Rutherford was next shown the method by which the ore ready for shipment was conveyed down the mountain to the cars on the spur tracks, hundreds of feet below, by means of a rail tramway on trestle work, some three thousand feet in length, having a grade of nine feet per each hundred feet, over which cars of ore were passing, operated by gravity, the weight and velocity of the descending, loaded car, carrying the empty car upward. He thoroughly enjoyed these novel scenes, and congratulated himself upon the many picturesque mining views which he would add to his collection.

As they were passing through one of the sorting rooms, they came upon Mr.

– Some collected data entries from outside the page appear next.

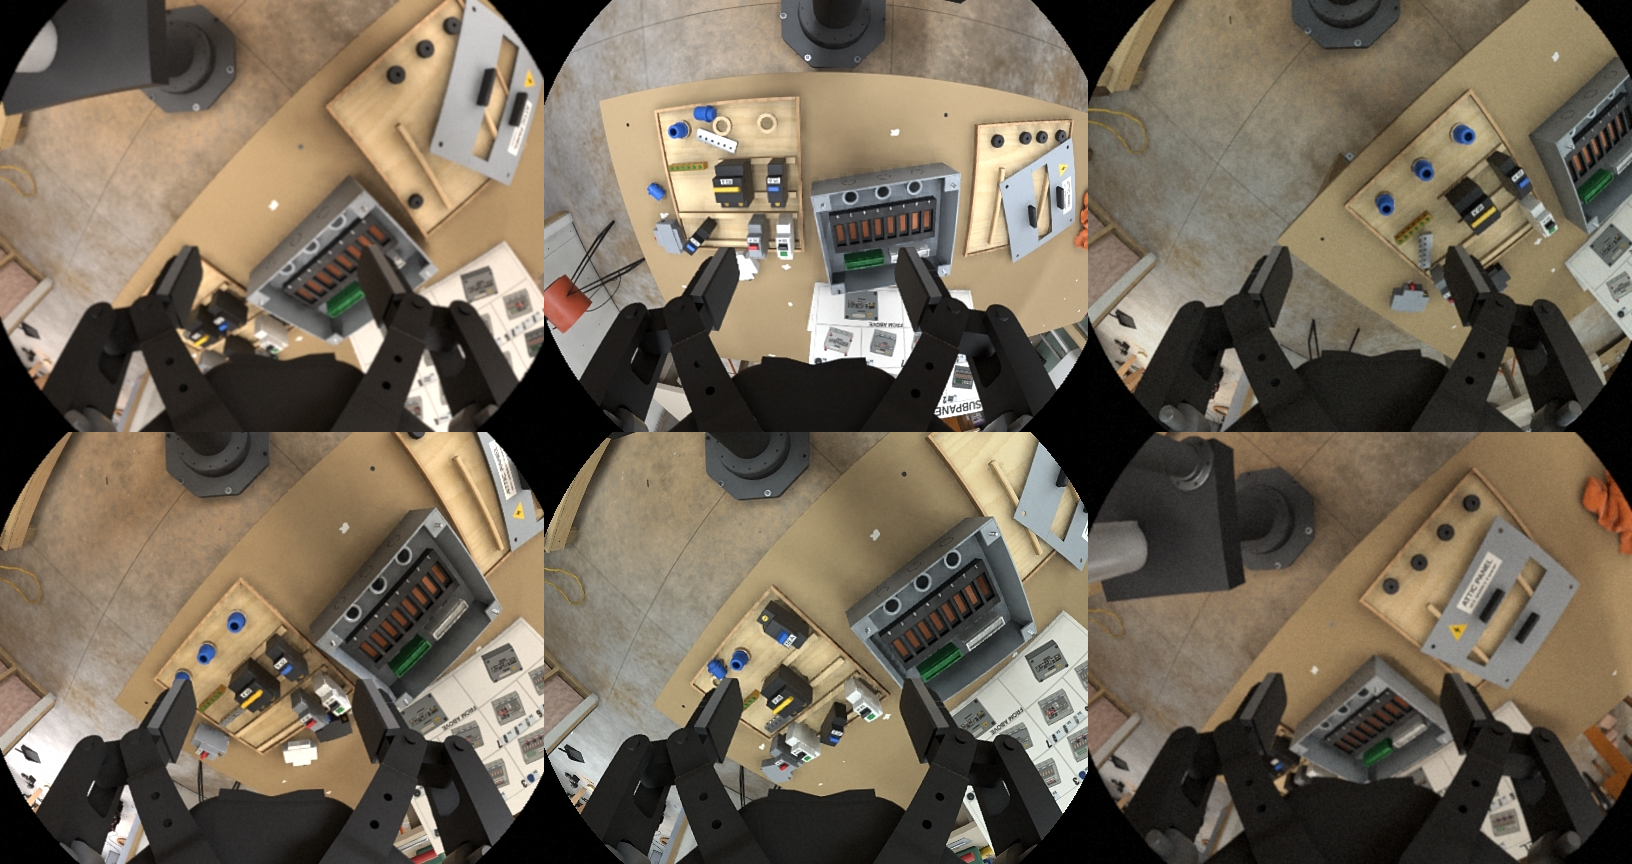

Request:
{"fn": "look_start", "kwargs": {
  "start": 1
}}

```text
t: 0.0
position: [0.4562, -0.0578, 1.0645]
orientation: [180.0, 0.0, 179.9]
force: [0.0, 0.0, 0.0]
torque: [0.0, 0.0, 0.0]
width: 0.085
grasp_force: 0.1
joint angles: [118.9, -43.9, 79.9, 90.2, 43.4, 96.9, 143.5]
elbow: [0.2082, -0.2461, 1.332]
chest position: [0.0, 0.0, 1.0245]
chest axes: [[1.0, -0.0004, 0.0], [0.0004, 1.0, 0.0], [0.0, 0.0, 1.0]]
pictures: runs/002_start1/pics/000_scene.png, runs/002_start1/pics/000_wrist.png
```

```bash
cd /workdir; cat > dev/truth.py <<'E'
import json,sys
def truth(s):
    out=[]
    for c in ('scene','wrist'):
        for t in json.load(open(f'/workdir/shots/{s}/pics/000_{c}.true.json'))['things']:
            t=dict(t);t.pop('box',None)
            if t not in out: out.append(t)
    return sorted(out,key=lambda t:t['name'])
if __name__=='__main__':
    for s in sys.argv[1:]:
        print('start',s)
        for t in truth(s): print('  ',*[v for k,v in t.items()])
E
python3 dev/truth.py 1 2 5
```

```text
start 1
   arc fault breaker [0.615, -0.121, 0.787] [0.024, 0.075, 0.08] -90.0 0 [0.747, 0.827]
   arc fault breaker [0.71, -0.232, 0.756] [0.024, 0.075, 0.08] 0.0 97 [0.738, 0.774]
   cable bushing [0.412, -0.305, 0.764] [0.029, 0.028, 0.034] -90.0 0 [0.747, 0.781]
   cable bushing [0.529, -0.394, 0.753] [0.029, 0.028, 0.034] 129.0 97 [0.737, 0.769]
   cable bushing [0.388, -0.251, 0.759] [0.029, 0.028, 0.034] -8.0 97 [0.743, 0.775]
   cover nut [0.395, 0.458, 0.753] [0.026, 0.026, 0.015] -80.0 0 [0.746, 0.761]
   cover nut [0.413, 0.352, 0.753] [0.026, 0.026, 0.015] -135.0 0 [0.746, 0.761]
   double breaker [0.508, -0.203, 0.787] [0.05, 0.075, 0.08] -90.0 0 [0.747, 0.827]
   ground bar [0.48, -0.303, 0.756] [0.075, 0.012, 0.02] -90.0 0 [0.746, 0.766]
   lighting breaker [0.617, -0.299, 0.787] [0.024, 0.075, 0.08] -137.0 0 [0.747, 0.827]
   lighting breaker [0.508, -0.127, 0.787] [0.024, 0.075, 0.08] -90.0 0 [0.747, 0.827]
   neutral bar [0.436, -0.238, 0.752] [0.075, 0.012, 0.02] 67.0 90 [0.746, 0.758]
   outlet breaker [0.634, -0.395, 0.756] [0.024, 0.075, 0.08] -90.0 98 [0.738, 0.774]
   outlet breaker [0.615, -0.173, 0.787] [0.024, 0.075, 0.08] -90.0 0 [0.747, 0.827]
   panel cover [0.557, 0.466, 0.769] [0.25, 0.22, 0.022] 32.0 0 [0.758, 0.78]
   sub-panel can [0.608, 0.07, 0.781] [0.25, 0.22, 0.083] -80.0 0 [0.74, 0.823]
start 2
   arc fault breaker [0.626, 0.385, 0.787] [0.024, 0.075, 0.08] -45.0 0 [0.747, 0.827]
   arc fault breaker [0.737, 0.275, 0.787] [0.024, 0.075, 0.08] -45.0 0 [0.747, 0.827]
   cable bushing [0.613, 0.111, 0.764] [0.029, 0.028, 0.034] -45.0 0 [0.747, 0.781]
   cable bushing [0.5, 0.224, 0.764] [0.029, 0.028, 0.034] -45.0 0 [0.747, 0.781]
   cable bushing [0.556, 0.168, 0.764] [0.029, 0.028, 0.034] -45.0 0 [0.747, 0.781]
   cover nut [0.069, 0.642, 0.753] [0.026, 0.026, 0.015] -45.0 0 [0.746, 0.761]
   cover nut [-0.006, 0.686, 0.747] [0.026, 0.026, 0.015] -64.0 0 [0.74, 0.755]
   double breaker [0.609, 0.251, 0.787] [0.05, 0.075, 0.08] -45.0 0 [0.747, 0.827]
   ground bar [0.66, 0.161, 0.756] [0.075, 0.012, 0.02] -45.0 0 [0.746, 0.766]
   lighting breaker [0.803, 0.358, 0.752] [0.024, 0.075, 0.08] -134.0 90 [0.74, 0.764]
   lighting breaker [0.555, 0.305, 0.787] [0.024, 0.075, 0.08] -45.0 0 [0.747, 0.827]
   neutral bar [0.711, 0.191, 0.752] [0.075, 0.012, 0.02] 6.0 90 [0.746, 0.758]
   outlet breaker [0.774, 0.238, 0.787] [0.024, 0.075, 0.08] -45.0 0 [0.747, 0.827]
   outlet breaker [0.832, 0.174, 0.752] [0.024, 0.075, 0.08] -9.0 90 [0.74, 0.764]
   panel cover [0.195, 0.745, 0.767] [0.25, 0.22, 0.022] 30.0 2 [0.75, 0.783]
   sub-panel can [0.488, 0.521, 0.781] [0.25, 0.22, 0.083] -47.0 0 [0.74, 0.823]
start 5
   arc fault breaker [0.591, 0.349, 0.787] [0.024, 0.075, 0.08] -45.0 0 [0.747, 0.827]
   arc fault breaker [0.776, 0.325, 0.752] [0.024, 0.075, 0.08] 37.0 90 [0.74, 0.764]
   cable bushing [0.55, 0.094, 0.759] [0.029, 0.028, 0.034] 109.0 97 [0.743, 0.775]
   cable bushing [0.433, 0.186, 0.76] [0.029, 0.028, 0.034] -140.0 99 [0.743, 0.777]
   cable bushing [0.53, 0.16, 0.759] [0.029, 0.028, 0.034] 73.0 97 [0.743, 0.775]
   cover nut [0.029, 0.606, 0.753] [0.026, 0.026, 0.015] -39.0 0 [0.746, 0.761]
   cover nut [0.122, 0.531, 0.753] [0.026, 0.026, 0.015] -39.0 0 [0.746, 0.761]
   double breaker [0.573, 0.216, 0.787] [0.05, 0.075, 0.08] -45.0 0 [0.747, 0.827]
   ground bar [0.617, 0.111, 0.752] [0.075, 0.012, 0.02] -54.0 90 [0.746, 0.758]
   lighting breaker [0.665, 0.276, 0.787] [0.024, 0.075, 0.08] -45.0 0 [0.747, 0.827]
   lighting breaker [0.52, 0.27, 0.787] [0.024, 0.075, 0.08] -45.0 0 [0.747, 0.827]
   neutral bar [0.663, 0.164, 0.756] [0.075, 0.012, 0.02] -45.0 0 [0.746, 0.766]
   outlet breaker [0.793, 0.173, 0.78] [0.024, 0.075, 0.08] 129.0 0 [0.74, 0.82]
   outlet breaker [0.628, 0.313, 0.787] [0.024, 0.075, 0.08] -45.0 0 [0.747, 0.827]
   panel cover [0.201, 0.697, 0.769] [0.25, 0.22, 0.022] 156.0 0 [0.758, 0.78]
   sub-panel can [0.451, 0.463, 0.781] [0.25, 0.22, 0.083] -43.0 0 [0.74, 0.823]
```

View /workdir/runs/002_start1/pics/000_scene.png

Haight seated before a large table covered with specimens of ore, which he was examining with a powerful microscope, while beside him were various chemical and mechanical appliances for testing the different ores. Rutherford was enthusiastic in his admiration of the specimens, particularly those from the copper mines, with their beautiful coloring,—the blending tints of green and purple and blue,—and he created considerable amusement by his ecstasies over a large sample of iron pyrites, which he had mistaken for a splendid specimen of gold ore. Altogether it was a novel and pleasant experience for him, and when he joined Houston later, he felt himself considerably wiser in western lore.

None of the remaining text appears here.